When I was a kid you couldn’t pay me eat fish. After spending 9 months losing 75 pounds, I was convinced I could eat some every day if it was easier to prepare and deal with. I had that thought after thawing out a gallon bag of fish, frying it up and then storing pounds of excess fish in a Gladware tub only to be thrown out days later. I knew there had to be a better way to store and prepare fish as part of a new healthy lifestyle that actually has me eating many times a day but eating lighter and cleaner at each meal. So that started my journey to find a better way to store and prepare fish for quicker cooking.
Catching, cleaning (check out this fish cleaning video), and freezing your catch takes a bit a time, so it seems like such a waste to store so much at a time, then be forced to cook it all and there be more than will get eaten. Plus, I wanted an easier way that wouldn’t take me hours to thaw, prepare and cook to avoid spending all my time working on food.

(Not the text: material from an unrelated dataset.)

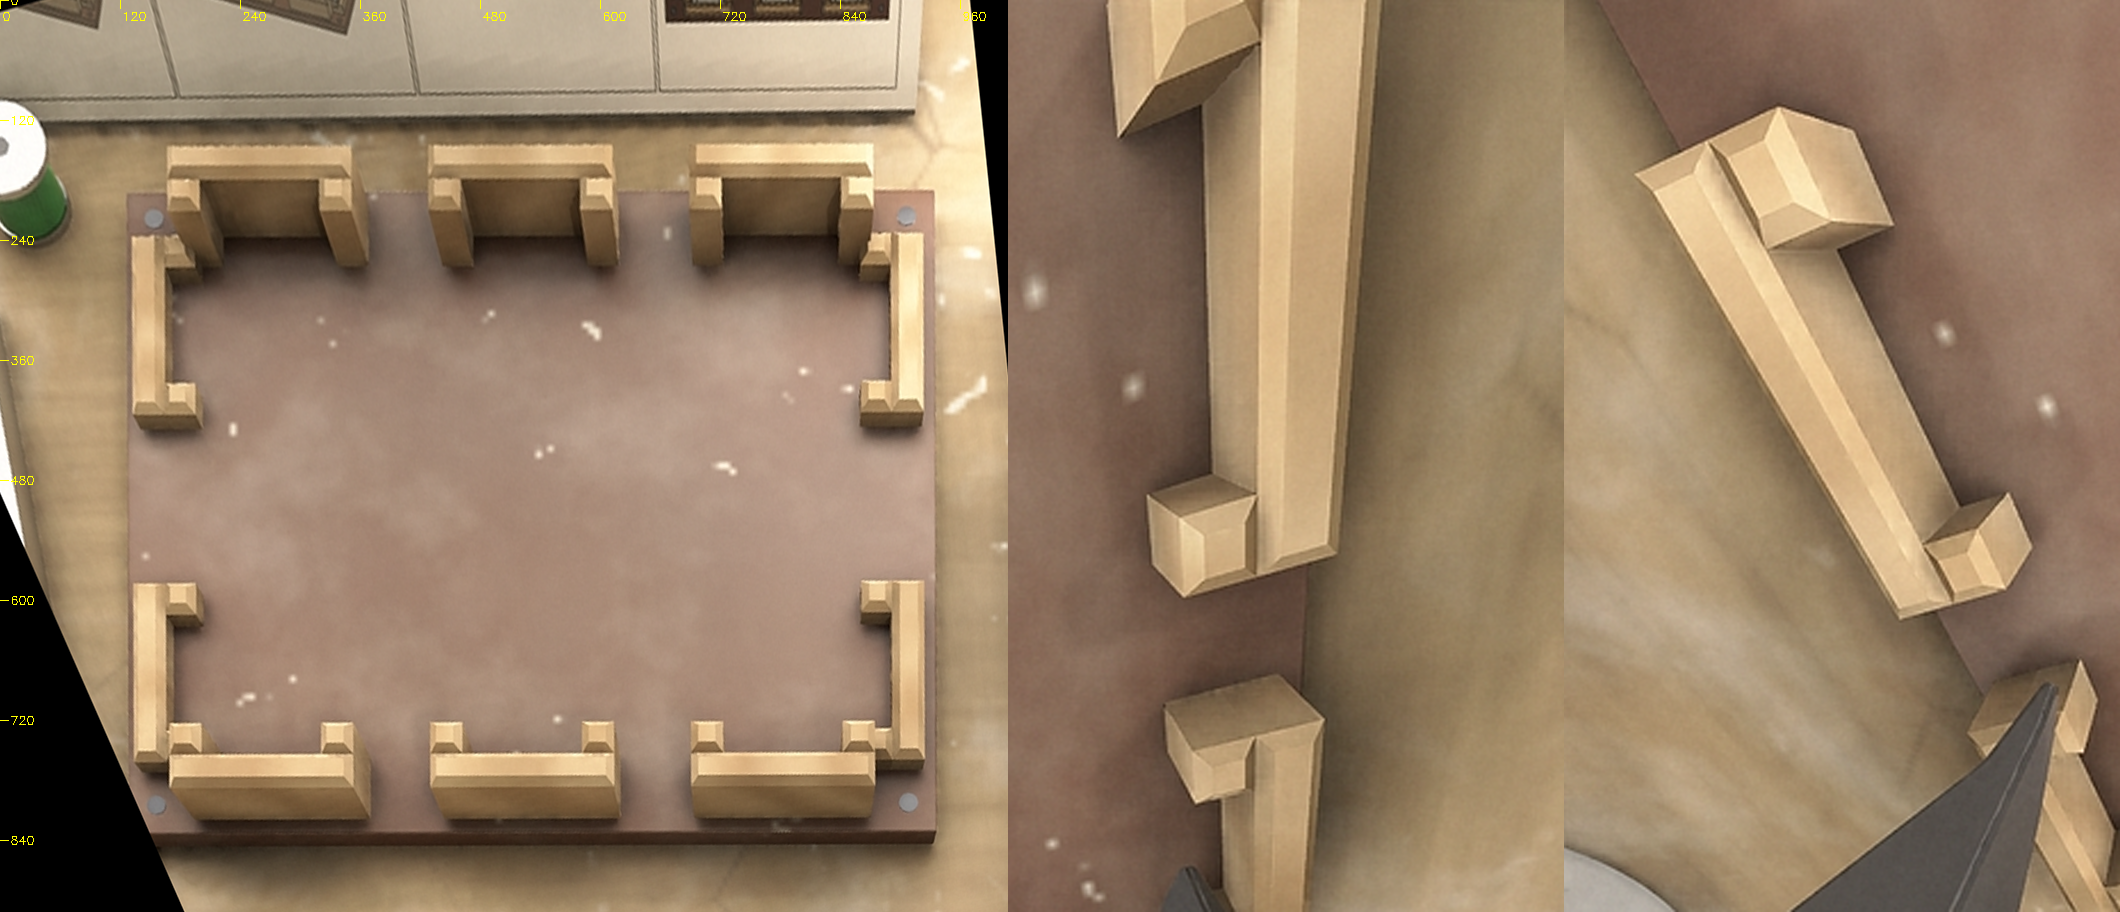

I found some good resources online. The first was from a fish service where I buy scallops and shrimp. They send fish and shellfish quickly to you, vacuum-packed with dry ice in a sealed container. The vacuum packing keeps the fish or shellfish very fresh, and because it thaws easily and quickly, I’m cooking right away.
I then stumbled onto a research paper from the University of Alaska at Fairbanks on storing fish more efficiently. And more importantly the thawing methods that I now use.
So here are my steps to process the fish and then a separate section on preparing and cooking the frozen fish.
PART ONE : CLEANING AND FREEZING FISH EFFECTIVELY
- Clean your fish – Clean, debone and filet your fish and wash thoroughly before storage.
- Places filets flat in quart freezer bag – This will vary depending on how big your filets are. If you have bluegill filets, you might have 6 or 8 in a bag, but if you have big crappie filets, you might only have 2 filets in the bag. Store them flat and not overlapping. This will be 1 to 2 servings of fish.
- Remove air from bags and seal – If you have a vacuum sealer, it will be a bit better but not necessary. I will seal the bag, open just a small opening and suck all the air out. Some folks will put the bags under water and force the air out and seal it that way. The key is to freeze the meat with no water so the meat won’t crystalize.
- Add water the next day after frozen – After the fish freezes, pull the bag out of the freezer and open to add just a small bit of water around the filets and then remove air, reseal and put back in the freezer. The water will protect from freezer burn and be more effective if the meat is frozen solid so it doesn’t absorb any water and turn the filets “mushy.”
PART TWO : THAW AND PREPARE FOR QUICK GRILLING
- Remove fish from freezer – Take the fish out of the freezer and fill your bag up with cold water and leave to thaw in the sink. Don’t use hot water as the filets will become mushy and soft. If the filets are thin, they will often thaw in 5-15 minutes. Bigger filets might take 20-30 minutes.
- Remove fish from bag and pat dry – Take the fish out, check them for any missed bones and trim if necessary. Then lay the fish out and pat them dry.
- Brush with fat of choice and spices – I’ve become fond of brushing my fish lightly with ghee. Ghee is clarified butter. I have also used extra-virgin olive oil, coconut oil and brown butter on rare occasions. After brushing with a clean fat, I will sprinkle a little spice on there with a pinch of pink sea salt.
- Place on heated grill for 4-8 minutes – I generally cook my fish 2-4 minutes a side. I always use a new found love called a grill mat. It’s basically a small thin layer of some magic material that allows you to put fish directly on the grill and simply flip them over with a spatula with no stick whatsoever. I’m telling you they cost hardly anything and you can cook everything on them and they let the grill sear marks come through.
- Eat and Enjoy your fish – From the time I take the fish out of the freezer to the time I put it on my plate is usually about 30 minutes. Sometimes less. I will run to the fridge and take it out before dinner and then come back and put it all together and cook it in like 15 minutes. Quick, easy and so flakey fresh every time. Fish from 3 months ago tastes like it was caught today.
You seriously need to try storing and cooking fish this way. Stop wasting your hard work by storing and cooking too much at a time. If entertaining folks, just thaw out multiple bags at once. Still only takes 15 minutes usually. Just have lots of bags filling the sink full of cold water! And it stacks like cord wood in the freezer instead of big frozen concrete blocks.